Onder in het 2.W. kwadrant van den overeenkomstigen subtumulus werden nog scherven gevonden van een beker met S-vormig profiel en zonaire lijnversiering in vischgraatpatroon. Ook bevond zich hier ter hoogte van de zool een nabijzetting, in den vorm van een geheel verbasterd miniatuur-brandskeletgrafje (1. 0.70, br. 0.25 m).

Voegen wij aan het bovenstaande ten slotte nog toe, dat de heuvel, en wel speciaal (Afb. 22 : Prof.
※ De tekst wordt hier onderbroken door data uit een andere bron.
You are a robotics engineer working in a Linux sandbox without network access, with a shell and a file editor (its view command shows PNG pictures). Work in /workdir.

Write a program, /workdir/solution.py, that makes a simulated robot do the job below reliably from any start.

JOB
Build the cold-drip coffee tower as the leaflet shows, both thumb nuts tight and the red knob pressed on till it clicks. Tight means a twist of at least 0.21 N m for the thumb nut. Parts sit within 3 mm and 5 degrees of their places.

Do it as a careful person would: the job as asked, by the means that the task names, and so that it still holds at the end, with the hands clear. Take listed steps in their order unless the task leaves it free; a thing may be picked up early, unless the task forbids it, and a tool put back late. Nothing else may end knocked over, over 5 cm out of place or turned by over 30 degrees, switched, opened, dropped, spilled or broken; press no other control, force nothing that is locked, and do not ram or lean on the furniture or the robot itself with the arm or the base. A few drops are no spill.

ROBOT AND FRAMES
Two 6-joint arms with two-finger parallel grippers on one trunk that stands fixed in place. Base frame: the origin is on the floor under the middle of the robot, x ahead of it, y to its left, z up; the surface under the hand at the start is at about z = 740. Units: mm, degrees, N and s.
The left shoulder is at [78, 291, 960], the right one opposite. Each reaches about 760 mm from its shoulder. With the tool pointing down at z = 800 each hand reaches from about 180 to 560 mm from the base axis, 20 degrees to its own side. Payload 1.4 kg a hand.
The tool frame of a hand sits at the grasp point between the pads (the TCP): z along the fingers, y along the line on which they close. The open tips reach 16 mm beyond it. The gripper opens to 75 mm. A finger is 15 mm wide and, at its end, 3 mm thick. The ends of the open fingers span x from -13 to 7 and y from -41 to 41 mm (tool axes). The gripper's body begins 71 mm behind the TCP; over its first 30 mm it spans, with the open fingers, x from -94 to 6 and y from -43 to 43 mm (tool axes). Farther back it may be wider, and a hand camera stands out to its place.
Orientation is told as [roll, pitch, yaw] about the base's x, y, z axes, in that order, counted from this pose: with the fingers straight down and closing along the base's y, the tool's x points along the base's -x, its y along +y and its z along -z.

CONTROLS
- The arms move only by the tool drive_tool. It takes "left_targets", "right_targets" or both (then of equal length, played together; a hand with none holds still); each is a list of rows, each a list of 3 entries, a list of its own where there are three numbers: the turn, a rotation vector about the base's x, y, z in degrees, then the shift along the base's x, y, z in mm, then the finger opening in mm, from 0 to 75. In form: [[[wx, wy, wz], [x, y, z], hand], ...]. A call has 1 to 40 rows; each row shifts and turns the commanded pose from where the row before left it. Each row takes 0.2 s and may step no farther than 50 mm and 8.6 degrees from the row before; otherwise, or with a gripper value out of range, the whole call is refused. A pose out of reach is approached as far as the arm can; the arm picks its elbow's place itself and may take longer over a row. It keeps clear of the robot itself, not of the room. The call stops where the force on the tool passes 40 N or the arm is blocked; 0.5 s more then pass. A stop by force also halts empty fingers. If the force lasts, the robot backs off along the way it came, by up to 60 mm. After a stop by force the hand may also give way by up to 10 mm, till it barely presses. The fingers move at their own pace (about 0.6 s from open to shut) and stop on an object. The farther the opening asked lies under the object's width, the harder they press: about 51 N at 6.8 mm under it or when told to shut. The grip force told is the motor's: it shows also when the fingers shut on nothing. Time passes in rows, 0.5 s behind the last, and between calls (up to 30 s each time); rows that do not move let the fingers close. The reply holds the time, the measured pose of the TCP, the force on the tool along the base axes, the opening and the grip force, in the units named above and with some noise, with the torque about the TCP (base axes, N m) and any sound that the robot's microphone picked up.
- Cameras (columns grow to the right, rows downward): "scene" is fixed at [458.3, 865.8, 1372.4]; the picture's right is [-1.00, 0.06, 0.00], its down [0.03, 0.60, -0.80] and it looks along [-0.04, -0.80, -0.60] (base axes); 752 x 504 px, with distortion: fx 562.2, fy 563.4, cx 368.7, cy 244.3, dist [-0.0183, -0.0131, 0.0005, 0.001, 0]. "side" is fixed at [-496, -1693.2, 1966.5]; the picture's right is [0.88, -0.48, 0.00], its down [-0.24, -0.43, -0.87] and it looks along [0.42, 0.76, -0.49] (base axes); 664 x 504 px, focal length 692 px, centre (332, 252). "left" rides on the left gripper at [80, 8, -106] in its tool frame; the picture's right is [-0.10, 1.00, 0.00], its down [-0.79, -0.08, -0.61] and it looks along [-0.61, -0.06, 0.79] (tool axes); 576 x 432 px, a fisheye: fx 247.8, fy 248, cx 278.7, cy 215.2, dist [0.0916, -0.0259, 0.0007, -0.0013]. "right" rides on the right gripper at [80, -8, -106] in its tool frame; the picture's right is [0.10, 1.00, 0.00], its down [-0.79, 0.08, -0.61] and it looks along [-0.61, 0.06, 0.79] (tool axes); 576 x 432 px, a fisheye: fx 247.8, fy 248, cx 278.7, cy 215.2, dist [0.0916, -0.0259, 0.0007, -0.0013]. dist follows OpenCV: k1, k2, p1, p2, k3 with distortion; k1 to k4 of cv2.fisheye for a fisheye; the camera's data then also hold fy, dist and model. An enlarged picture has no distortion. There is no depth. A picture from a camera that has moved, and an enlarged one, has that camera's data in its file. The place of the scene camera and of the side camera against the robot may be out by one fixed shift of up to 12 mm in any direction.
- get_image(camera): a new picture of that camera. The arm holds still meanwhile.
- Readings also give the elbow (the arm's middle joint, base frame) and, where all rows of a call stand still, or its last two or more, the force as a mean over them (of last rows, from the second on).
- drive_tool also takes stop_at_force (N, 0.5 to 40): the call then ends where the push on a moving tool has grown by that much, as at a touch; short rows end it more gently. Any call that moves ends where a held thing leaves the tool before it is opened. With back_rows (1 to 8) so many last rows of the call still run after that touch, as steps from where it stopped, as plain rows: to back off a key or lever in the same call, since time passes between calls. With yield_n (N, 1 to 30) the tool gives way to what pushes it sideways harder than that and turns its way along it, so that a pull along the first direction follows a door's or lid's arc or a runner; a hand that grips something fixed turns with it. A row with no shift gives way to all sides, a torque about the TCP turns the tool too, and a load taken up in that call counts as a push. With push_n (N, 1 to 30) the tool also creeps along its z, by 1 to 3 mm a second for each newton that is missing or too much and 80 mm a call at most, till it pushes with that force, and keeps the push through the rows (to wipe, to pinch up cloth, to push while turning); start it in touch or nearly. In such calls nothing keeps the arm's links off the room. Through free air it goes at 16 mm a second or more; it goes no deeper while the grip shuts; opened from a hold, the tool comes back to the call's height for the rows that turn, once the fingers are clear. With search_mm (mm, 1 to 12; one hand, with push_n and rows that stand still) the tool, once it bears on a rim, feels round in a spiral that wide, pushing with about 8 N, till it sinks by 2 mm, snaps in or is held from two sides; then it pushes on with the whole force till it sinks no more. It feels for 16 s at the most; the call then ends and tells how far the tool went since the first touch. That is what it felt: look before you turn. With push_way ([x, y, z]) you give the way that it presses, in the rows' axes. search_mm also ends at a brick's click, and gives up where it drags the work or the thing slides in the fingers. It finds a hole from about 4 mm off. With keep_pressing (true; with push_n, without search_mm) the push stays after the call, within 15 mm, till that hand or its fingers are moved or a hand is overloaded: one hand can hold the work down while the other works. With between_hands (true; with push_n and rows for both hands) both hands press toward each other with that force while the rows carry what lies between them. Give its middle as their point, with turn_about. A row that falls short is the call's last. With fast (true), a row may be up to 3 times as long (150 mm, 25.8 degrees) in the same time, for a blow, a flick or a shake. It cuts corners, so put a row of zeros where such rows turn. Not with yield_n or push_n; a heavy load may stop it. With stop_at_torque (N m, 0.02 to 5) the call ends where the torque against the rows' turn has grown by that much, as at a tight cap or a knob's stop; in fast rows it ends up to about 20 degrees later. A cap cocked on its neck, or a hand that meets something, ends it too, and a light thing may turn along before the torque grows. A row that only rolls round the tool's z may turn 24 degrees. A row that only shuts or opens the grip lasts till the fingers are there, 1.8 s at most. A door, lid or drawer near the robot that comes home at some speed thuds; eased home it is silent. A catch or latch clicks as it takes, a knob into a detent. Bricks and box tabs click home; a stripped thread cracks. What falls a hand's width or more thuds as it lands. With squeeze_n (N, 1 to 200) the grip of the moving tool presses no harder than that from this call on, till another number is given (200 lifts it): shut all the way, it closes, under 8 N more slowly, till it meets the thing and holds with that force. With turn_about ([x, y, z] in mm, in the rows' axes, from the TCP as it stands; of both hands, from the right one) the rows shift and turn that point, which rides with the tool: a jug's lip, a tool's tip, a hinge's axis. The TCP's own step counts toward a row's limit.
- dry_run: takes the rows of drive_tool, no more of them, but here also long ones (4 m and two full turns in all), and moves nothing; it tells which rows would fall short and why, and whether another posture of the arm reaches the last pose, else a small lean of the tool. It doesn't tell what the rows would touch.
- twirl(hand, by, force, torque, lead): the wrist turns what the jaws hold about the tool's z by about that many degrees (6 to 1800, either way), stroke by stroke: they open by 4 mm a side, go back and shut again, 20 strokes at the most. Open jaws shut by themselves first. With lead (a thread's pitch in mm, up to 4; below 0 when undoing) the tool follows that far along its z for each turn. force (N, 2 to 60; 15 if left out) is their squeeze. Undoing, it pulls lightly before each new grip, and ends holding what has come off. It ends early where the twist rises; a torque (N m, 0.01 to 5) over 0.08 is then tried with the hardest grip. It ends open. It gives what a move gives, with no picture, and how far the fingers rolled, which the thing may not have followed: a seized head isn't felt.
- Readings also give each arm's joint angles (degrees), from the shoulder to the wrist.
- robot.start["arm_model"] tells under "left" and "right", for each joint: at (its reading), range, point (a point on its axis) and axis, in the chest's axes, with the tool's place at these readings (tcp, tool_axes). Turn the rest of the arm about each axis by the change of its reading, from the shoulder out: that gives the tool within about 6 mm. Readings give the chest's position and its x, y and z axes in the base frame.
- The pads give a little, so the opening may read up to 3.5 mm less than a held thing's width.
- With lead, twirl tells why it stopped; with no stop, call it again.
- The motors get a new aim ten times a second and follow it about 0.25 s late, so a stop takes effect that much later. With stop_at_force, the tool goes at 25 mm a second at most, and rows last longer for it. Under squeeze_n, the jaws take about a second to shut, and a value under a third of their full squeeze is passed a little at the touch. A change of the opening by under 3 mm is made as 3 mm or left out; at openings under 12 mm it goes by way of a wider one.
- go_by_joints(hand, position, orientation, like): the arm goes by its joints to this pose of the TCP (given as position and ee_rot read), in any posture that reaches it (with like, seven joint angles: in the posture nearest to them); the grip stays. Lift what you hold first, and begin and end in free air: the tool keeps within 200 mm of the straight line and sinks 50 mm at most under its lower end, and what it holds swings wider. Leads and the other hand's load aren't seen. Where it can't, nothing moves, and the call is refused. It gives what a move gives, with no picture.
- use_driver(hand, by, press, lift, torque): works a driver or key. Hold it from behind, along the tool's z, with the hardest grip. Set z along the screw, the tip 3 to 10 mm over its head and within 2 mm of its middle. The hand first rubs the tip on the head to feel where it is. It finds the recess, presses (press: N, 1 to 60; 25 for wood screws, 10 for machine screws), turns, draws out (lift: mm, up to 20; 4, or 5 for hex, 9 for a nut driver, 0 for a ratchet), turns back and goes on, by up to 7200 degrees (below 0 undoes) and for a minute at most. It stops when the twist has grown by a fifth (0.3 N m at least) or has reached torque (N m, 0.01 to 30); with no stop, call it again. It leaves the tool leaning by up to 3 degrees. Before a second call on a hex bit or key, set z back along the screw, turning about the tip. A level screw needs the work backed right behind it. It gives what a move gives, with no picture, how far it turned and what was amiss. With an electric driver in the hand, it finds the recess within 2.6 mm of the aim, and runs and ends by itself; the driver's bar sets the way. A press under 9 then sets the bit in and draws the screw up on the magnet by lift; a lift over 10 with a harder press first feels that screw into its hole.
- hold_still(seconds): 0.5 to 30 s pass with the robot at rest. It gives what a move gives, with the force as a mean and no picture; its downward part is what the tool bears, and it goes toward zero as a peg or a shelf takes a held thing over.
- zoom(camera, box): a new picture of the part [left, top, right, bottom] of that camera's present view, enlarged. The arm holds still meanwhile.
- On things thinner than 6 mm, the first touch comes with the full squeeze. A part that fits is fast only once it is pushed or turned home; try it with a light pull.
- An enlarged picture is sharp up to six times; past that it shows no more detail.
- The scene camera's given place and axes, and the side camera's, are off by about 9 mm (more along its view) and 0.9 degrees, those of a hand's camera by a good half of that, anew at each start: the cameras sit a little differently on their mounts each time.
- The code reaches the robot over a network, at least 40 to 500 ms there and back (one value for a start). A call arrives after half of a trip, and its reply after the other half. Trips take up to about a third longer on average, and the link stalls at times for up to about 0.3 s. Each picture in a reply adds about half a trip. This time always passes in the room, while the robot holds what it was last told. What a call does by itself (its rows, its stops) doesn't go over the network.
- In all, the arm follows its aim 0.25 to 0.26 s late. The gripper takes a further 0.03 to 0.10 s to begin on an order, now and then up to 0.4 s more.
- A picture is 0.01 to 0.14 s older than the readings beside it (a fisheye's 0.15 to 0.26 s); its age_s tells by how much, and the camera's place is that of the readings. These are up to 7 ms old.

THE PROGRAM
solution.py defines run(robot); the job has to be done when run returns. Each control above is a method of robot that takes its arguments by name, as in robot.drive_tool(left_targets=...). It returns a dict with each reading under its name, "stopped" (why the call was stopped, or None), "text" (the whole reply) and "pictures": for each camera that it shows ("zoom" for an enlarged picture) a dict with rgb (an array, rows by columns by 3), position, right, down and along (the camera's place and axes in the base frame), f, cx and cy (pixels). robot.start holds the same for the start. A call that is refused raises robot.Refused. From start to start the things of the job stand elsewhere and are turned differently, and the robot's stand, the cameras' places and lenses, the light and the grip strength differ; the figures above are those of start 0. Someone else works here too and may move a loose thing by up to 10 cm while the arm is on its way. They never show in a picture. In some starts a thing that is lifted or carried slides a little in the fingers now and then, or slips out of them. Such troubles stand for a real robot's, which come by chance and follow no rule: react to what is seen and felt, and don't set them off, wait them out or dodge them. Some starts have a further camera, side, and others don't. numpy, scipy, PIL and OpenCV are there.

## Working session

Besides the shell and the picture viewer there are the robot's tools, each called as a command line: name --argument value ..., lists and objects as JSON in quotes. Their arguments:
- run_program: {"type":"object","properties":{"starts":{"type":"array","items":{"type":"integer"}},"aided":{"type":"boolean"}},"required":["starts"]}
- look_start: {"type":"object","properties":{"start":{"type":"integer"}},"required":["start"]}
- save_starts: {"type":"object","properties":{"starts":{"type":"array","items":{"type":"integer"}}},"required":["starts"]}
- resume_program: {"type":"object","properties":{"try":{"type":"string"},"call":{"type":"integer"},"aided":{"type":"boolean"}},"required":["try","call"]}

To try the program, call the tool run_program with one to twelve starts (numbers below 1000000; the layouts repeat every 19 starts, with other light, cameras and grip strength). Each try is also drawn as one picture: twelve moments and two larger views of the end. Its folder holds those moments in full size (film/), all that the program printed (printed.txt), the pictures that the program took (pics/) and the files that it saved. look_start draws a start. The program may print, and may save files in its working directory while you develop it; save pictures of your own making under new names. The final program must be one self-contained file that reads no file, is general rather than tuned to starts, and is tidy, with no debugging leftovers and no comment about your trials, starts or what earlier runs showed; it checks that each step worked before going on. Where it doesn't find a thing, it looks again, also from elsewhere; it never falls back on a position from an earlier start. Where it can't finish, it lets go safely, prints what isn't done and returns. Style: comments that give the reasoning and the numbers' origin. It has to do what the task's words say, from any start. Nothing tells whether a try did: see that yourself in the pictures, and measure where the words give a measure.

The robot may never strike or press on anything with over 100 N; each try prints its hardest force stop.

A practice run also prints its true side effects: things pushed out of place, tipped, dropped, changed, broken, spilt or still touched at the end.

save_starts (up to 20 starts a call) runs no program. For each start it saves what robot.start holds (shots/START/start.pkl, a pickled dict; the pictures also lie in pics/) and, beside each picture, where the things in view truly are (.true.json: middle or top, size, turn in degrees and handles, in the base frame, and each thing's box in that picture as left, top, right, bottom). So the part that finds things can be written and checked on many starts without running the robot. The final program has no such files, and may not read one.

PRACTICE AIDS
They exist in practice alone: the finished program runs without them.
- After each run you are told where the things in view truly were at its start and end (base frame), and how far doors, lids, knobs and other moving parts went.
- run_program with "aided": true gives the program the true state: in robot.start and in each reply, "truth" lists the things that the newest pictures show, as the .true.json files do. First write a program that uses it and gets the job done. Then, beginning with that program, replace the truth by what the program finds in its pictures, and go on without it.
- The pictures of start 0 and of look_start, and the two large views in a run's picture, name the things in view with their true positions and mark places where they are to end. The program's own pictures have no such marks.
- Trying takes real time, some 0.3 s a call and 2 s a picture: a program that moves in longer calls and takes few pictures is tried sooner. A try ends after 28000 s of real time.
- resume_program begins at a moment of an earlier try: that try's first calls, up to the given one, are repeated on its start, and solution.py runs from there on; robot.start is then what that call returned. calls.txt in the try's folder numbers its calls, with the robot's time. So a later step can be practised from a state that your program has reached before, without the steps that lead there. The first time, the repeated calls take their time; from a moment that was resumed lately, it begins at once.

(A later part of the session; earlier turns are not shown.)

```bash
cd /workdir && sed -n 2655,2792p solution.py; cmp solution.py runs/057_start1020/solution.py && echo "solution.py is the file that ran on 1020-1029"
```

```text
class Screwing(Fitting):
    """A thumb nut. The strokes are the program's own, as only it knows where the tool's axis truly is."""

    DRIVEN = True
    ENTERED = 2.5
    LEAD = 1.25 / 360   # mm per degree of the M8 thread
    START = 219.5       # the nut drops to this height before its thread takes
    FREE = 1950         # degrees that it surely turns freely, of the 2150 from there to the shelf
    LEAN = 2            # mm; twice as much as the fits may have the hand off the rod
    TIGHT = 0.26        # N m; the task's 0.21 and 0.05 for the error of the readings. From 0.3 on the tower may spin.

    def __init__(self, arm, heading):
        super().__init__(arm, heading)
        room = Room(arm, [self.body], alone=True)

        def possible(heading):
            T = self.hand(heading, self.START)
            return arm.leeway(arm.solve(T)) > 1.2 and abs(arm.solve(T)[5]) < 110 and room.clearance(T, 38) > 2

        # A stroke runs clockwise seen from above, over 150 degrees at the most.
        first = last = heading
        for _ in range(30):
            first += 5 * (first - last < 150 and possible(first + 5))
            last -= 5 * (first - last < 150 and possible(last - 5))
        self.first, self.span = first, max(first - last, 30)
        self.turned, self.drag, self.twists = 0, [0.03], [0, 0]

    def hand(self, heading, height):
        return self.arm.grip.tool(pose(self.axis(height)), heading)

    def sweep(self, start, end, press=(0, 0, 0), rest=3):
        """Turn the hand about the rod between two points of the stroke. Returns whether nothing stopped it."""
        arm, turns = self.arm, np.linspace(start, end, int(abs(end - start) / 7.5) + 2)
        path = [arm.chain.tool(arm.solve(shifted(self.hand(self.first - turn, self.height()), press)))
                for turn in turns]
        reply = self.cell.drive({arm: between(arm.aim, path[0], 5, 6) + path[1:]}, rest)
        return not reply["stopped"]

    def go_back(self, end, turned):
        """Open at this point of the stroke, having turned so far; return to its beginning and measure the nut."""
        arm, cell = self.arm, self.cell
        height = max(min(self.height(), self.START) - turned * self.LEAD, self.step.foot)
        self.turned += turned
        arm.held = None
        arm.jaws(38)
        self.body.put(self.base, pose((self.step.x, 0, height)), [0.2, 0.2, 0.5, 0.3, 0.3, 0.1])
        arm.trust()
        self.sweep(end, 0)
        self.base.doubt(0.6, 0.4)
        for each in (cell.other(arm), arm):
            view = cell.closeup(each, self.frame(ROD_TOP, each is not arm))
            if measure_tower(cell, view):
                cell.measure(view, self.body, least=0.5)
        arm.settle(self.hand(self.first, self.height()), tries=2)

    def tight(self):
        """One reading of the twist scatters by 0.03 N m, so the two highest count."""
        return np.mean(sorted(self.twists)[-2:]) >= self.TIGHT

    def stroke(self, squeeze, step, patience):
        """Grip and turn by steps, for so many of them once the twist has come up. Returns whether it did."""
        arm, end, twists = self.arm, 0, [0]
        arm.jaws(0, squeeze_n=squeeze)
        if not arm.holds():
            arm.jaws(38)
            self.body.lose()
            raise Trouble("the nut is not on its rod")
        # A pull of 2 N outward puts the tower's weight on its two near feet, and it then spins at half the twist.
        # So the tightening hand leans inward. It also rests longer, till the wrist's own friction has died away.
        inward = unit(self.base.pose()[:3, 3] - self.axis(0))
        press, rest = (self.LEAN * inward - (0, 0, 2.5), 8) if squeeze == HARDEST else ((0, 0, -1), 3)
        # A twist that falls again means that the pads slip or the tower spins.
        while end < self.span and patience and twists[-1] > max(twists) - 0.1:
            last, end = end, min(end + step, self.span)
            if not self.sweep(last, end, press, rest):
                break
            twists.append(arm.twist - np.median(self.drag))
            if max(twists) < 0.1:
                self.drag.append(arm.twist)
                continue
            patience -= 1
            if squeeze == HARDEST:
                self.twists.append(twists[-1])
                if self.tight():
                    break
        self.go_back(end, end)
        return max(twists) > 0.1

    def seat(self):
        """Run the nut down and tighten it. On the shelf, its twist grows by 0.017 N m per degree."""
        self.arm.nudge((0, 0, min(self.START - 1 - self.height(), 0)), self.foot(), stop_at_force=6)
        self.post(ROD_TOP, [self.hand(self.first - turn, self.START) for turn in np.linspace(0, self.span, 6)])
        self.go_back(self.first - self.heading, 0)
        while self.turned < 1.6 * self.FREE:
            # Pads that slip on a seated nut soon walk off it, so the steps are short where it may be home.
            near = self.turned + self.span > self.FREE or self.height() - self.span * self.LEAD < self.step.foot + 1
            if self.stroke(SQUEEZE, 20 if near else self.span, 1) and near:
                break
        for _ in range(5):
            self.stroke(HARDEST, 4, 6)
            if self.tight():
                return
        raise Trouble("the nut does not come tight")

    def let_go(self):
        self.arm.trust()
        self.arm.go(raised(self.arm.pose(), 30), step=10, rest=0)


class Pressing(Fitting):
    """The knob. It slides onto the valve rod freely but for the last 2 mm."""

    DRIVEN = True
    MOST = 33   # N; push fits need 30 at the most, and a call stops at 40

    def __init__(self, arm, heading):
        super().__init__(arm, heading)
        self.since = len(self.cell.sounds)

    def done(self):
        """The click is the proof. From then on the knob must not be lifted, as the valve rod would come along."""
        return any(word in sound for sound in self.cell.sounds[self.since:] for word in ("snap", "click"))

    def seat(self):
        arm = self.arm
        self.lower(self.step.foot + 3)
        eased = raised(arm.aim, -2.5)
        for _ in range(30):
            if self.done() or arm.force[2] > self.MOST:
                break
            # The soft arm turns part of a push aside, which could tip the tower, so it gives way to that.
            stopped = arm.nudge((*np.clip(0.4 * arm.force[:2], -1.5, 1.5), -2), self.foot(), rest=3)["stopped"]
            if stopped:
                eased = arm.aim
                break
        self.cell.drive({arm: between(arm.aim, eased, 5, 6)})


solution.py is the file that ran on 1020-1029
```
A, Vakken G—H) de dakheuvel, eertijds omgeven was door een groote diepe sloot met V-vormig profiel, een kringvormige spitsgracht dus (dagd. 10, br. 1.25—1.50, diep 1.10 m), die aan den N.O. kant door een aldaar uitgespaarden natuurlijken dam, ter breedte van 1.50 m, onderbroken was, dan zijn daarmede onder verwijzing naar de onderstaande vondstbeschrijving, p. 111 sub I—7 —, voor zoover ik zie, alle vermeldenswaardige bijzonderheden van den heuvel opgesomd.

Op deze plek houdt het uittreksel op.